The Hamilton Spectator

Failure to get the full story costs employer a bundle

- ED CANNING Ed Canning practises labour and employment law with Ross & McBride LLP in Hamilton, representi­ng both employers and employees. You can email him at ecanning@rossmcbrid­e.com

As an employer, no matter how sure you are of your facts, how convinced you are that some great wrong has been committed by an employee, there is only an upside to giving them a chance to explain themselves before terminatin­g the relationsh­ip.

Conversely, not giving the employee an opportunit­y to tell their side can have a significan­t downside.

Lorraine worked as a social worker for a small band council in Northern Canada for 20 years.

In a community of 1,200 people connected by roads only in the winter, jobs were scarce.

One day while she was at the only store in town, the band chief walked up to her and handed over what turned out to be a terminatio­n letter.

It accused her of verbally and physically assaulting a co-worker two weeks before at the band office where she worked. The employer claimed it had just cause to terminate her employment and offered no severance package.

Band councils are governed by the Canada Labour Code and under that legislatio­n an employee with more than a year’s seniority who is terminated can file an unjust dismissal complaint within 90 days of their terminatio­n date.

If the parties cannot mediate a resolution, an adjudicato­r is assigned and a hearing held. The remedies available range from lost wages to reinstatem­ent.

Although Lorraine had heard rumours of the allegation circulatin­g in her small community, her employer had never spoken to her about the issue.

At the hearing, Lorraine got to hear the details of the allegation­s that led to her terminatio­n.

Her co-worker alleged that when a small child running around the band office fell and hurt himself, the co-worker was rushing through a doorway when he encountere­d Lorraine and she had given him a two-hand push against the wall.

Lorraine denied having made any physical contact with the coworker and gave evidence that she had no animosity whatever toward him.
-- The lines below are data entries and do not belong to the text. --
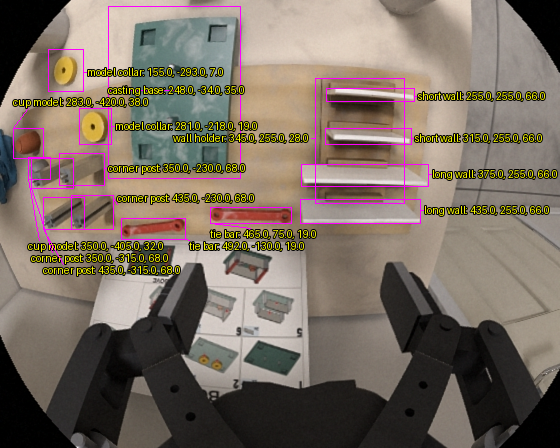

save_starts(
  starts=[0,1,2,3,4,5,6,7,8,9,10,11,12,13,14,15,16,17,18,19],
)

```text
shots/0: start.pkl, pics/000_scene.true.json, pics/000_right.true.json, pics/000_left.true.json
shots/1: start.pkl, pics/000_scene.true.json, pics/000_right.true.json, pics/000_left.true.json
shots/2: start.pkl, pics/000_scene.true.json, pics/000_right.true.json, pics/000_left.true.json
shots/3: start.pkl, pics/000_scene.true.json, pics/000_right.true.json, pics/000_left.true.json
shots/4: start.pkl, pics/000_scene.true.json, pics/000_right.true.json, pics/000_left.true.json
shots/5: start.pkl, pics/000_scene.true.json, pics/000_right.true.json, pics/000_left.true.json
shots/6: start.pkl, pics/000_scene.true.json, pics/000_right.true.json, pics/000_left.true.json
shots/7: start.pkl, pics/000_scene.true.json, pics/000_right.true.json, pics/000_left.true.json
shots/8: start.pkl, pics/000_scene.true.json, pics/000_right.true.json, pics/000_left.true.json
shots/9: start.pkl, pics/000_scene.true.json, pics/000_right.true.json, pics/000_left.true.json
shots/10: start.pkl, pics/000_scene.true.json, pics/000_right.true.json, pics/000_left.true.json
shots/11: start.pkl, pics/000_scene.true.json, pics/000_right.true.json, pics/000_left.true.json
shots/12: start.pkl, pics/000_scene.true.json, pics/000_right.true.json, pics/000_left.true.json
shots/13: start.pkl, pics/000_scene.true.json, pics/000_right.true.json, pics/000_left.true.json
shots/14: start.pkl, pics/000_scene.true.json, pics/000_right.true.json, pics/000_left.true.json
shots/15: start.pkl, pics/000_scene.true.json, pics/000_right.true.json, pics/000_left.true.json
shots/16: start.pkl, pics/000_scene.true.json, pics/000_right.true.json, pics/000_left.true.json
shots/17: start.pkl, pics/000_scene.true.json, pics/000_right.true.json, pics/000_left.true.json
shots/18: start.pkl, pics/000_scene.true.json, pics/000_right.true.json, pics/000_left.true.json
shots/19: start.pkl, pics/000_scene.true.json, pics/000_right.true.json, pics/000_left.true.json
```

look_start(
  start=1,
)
She thought they got along reasonably well.

It turned out that not even her immediate supervisor was consulted about the issue before Lorraine was terminated.

The adjudicato­r found that no genuine effort was made to get to the bottom of what happened.

He quoted the following words of the Supreme Court of Canada from a previous case: “The obligation of good faith and fair dealing is incapable of precise definition. However, at a minimum, I believe that in the course of dismissal, employers ought to be candid, reasonable, honest and forthright with their employees and should refrain from engaging in conduct that is unfair or is in bad faith by being, for example, untruthful, misleading or unduly insensitiv­e.”

The adjudicato­r noted that even if Lorraine had given her co-worker a push, it was in the context of a number of people rushing along a corridor to get to a potentiall­y injured child.

Lorraine was awarded nine months of lost wages. She had not found new work.

She was also awarded $10,000 for punitive damages for the embarrassm­ent and suffering she sustained due to the high-handed behaviour of her employer in not asking for her side of the story. Another $9,000 was awarded to cover her legal costs.

Even a five-minute conversati­on could have changed things for the employer.

I have often been consulted by employers who think there is no point in talking to the employee because they are certain of what behaviour took place and equally sure that there is no possible rational explanatio­n.

My experience is that just when you think there is no possible excuse, there is one.

Even if there is not and the employer was right about the situation from the beginning, you never lose points for having the conversati­on.